Fot. East News / X: @EU_Commission
Komisja Europejska
w poniedziałek opublikowała jesienną rundę
prognoz gospodarczych
, z których wynika, że w przyszłym roku
będziemy się rozwijać prawie najszybciej w Unii
i wyprzedzi nas tylko Malta. W bieżącym roku jednak mamy być również jednymi z unijnych liderów długu publicznego.

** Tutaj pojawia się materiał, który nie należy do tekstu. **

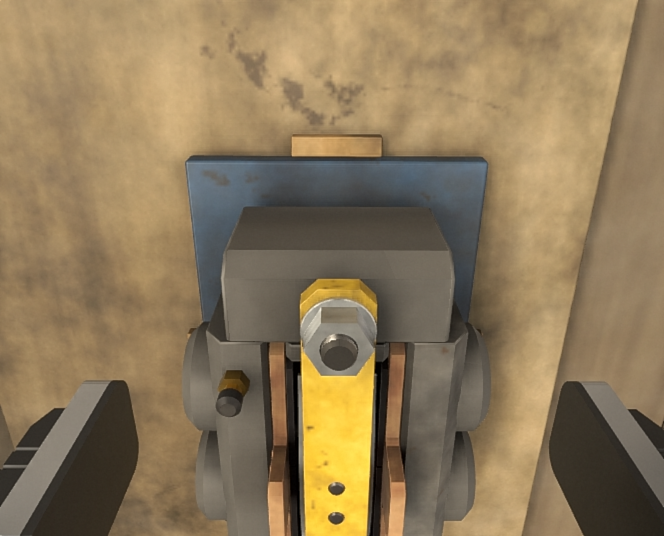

Zgodnie z wiosennymi prognozami KE, tegoroczny wzrost gospodarczy Polski miał wynosić 3,3%, a przyszłoroczny 3%. Jak wynika z zaktualizowanej analizy, wzrost w tym roku nieznacznie spadł - do
3,2% rdr
- jednak
poprawiły się perspektywy na przyszłe lata
. Komisja na
2026 rok
przewiduje
wzrost gospodarczy w Polsce na poziomie 3,5% rdr
(w UE
wyprzedzi nas jedynie Malta
, z wynikiem 3,8%), natomiast
na 2027 rok - 2,8% rdr
.
W latach 2025-2027 mamy osiągnąć
tempo 9,8% realnego wzrostu PKB
, co da nam trzecie miejsce wśród krajów Wspólnoty. Liderem stopy wzrostu w tych trzech latach ma być Irlandia (14,1%), a zaraz za nią Malta (11,7%). Komisja Europejska wskazuje
KPO jako jeden z powodów
tak dobrego polskiego wyniku.
"Przewiduje się, że [w 2026 r.] dodatni wkład inwestycji znacznie wzrośnie,
odzwierciedlając większe wykorzystanie funduszy UE, zwłaszcza w ostatnim roku KPO
, co zrównoważy niższy wzrost konsumpcji prywatnej. Ujemny wpływ eksportu netto ulegnie dalszemu zmniejszeniu wraz ze wzrostem eksportu", podaje jesienny raport Komisji Europejskiej.
Prognozy KE wskazują też na
możliwe konsekwencje wprowadzenia ETS2
, czyli rozszerzenia handlu emisjami o nowe sektory, w tym budownictwa i transportu drogowego. Autorzy raportu szacują, że w przypadku wejścia w życie nowego systemu w 2027 roku,
inflacja w Polsce przyspieszy do 3,7%
, z prognozowanych
2,9% na 2026 rok
. Jednak jak zauważa
Rzeczpospolita
, Rada UE rozważa przesunięcie implementacji systemu na rok 2028.
W kwestii sektora finansów publicznych
również mamy być liderem, ale w kategorii deficytów
. Według prognoz KE, ten rok Polska ma skończyć z
deficytem na poziomie 6,8% PKB
, niższym jedynie od Rumunii (8,4% PKB). Jednak w dwóch kolejnych latach zyskamy pozycję lidera z deficytami wynoszącymi 6,3% PKB w przyszłym roku oraz 6,1% PKB w 2027 roku.